わざわざ日本から演奏に行ったから、本格的な津軽三味線の演奏はすばらしかったが、
日本音楽が西洋音楽やシルクロード音楽と違うため、はたして観客が理解できたか
とふと思った。
ロシア人にも聞いてもらおうと、津軽三味線でカシューチャの一節を演奏したり、
キルギスの若者が現代風のキルギス音楽を演奏したりして、だいぶ風変わりな
演奏会であった。
     熱演小画像)      キルギスの若者の演奏小画像

わざわざ日本から聞きに行ったので、舞台の上で日本人だけ記念写真を写す。
この後数分で電灯が消され鍵がかけられた。

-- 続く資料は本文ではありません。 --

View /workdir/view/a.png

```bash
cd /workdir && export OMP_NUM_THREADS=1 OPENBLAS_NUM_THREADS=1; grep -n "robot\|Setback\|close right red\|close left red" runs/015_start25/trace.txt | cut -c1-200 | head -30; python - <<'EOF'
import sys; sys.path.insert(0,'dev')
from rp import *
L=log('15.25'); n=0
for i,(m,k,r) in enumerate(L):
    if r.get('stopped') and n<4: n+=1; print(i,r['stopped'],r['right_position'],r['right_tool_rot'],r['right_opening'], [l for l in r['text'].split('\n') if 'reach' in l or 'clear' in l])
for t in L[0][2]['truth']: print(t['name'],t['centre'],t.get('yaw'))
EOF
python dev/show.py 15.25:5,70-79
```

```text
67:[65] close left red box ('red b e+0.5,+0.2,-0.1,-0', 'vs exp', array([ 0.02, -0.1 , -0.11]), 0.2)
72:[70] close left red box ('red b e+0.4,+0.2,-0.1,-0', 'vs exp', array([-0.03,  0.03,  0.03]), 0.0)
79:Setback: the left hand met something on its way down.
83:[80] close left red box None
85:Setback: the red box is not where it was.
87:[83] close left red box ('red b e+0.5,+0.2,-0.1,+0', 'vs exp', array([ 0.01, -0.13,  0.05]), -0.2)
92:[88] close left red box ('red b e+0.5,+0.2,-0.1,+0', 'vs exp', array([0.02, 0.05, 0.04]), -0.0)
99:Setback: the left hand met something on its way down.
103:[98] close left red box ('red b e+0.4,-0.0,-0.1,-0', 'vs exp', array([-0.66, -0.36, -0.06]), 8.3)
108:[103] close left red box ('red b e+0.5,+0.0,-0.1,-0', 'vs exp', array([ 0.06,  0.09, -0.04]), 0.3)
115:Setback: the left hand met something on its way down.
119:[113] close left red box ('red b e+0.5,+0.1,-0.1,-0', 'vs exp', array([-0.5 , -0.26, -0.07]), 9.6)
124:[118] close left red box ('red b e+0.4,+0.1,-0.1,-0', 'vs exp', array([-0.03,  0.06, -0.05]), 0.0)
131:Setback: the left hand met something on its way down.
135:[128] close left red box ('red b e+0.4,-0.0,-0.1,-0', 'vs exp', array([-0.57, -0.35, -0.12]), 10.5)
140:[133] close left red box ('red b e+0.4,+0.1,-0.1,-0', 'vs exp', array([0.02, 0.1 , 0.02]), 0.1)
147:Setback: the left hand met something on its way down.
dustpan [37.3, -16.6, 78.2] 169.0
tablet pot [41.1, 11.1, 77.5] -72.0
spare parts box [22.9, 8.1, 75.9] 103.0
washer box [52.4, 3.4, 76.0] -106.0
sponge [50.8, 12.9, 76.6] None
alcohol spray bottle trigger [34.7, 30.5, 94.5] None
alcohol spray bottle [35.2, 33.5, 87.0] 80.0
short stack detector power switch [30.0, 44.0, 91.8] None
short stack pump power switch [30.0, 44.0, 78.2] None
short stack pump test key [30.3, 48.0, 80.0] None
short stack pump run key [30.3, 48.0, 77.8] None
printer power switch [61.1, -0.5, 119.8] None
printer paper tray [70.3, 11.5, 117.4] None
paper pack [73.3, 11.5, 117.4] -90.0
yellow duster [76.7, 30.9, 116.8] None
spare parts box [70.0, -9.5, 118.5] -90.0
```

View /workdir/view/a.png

かたずけはすばやかった。
     記念写真小画像

ともかくも、津軽三味線の演奏は無事すみ、我々も舞台に上がって記念写真を撮った。
そして、反省会はサナトリウムの食堂玄関前のホールで、テーブルを囲み
冷たいビール(STEINBRAEU)を飲みながらした。
忙しい1日だったが、無事一大事業を終えることができみな満足した。

この津軽三味線の演奏会は、週刊新潮8月12・19日号のグラビアに紹介されている。
残念ながら、この演奏会の陰で骨を折った関係者や我々参加者のことはふれられていない。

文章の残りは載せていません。